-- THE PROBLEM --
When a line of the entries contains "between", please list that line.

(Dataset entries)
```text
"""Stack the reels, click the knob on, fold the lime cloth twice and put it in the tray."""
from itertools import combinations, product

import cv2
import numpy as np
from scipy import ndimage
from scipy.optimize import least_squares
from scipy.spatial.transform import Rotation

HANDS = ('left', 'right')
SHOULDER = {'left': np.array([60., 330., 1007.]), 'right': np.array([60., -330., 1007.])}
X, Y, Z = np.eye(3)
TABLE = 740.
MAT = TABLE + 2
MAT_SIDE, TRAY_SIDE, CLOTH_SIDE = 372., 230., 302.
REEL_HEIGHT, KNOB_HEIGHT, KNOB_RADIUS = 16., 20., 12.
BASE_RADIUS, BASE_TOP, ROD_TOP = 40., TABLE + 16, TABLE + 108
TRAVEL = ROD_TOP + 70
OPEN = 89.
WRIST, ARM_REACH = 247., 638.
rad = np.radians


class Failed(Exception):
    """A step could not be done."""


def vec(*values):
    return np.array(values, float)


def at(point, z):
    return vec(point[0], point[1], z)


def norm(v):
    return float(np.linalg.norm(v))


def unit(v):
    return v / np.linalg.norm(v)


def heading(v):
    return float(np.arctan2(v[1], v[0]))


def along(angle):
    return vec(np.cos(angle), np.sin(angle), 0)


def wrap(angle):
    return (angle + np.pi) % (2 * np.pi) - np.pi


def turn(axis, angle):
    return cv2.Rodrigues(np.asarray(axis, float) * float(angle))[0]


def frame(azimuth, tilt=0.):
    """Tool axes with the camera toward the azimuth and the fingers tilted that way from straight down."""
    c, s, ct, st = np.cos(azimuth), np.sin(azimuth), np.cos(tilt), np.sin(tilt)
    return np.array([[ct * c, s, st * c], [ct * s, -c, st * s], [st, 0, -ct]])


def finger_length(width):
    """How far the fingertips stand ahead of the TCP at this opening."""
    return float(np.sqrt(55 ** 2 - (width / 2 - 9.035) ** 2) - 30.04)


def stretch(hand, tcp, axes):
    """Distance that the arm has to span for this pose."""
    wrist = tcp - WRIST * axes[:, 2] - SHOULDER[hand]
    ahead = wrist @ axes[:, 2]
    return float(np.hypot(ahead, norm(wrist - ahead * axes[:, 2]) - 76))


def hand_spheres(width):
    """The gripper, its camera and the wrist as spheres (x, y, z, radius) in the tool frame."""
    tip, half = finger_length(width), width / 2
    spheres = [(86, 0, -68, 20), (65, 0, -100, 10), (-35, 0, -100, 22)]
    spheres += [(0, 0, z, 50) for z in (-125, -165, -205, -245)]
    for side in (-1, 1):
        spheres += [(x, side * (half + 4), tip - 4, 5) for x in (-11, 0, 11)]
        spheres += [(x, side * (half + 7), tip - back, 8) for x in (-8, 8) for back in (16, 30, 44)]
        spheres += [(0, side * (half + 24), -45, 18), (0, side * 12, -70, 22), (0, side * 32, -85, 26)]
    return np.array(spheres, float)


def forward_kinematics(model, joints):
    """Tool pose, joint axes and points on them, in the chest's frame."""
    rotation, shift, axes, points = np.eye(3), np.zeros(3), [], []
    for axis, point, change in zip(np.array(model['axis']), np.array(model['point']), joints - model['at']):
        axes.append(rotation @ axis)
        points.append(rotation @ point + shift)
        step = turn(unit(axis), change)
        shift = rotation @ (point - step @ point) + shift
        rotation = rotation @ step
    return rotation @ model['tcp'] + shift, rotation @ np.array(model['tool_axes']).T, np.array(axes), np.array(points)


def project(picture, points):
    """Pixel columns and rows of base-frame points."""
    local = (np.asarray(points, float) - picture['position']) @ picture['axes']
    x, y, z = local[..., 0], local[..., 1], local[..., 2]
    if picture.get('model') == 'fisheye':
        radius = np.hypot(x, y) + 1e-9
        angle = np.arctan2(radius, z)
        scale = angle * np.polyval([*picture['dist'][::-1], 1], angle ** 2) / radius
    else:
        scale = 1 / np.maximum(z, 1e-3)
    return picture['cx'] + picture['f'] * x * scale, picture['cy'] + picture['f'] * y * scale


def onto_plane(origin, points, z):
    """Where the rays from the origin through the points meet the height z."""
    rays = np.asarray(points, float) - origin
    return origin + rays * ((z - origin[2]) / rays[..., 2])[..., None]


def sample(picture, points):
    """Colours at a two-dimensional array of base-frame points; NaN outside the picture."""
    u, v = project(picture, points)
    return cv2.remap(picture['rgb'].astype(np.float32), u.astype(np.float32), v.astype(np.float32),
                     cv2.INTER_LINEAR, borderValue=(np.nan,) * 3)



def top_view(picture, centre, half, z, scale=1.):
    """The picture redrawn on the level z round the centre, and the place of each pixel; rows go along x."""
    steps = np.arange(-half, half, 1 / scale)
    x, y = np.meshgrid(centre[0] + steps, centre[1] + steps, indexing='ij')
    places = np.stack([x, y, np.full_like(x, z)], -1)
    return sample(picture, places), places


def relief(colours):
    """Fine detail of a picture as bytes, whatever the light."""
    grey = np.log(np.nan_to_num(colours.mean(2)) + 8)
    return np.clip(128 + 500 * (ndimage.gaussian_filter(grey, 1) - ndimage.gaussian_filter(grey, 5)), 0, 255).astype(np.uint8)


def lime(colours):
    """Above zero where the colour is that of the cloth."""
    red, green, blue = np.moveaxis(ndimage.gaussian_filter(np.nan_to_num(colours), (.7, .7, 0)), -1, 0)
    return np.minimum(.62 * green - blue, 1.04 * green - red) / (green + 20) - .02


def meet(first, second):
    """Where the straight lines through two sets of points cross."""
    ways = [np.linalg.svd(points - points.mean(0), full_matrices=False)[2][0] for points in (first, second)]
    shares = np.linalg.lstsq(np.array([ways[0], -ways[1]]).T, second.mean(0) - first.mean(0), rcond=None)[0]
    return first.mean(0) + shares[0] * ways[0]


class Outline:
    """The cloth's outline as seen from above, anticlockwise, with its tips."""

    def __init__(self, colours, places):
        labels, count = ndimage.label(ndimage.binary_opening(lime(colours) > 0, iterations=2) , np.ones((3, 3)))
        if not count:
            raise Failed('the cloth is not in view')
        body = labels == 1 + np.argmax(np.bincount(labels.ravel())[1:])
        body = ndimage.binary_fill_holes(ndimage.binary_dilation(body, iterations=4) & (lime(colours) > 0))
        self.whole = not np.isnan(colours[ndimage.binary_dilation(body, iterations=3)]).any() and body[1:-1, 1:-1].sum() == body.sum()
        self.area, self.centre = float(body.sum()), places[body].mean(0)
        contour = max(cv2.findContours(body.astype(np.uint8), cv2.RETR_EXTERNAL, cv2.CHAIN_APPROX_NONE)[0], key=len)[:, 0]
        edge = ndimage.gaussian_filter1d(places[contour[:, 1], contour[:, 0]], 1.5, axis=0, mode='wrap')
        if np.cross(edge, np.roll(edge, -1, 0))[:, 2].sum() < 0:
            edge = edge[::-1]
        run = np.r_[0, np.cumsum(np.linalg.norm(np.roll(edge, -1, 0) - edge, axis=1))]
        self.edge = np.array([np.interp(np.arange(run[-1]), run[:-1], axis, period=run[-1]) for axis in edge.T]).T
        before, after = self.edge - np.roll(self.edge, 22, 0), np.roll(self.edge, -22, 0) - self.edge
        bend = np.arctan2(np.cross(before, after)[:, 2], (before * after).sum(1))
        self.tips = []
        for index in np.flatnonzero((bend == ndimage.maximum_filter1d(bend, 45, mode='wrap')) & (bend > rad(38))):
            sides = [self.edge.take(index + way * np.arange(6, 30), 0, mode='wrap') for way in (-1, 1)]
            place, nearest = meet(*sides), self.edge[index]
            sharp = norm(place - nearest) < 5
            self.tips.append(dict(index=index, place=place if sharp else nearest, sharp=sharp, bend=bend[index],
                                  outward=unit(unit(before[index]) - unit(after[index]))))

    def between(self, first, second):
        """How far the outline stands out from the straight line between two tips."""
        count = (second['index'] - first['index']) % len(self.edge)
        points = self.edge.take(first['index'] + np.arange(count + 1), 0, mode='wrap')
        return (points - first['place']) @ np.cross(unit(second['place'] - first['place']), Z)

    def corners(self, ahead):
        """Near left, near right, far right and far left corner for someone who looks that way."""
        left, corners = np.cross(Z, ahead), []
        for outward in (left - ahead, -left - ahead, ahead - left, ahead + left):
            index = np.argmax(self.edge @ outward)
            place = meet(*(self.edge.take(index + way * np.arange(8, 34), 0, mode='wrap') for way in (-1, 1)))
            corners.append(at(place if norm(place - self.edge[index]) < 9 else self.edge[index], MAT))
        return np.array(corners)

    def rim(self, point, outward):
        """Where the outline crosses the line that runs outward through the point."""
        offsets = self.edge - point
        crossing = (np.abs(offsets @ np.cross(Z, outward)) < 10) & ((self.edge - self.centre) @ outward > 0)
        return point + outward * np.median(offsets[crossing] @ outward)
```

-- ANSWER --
    def between(self, first, second):
        """How far the outline stands out from the straight line between two tips."""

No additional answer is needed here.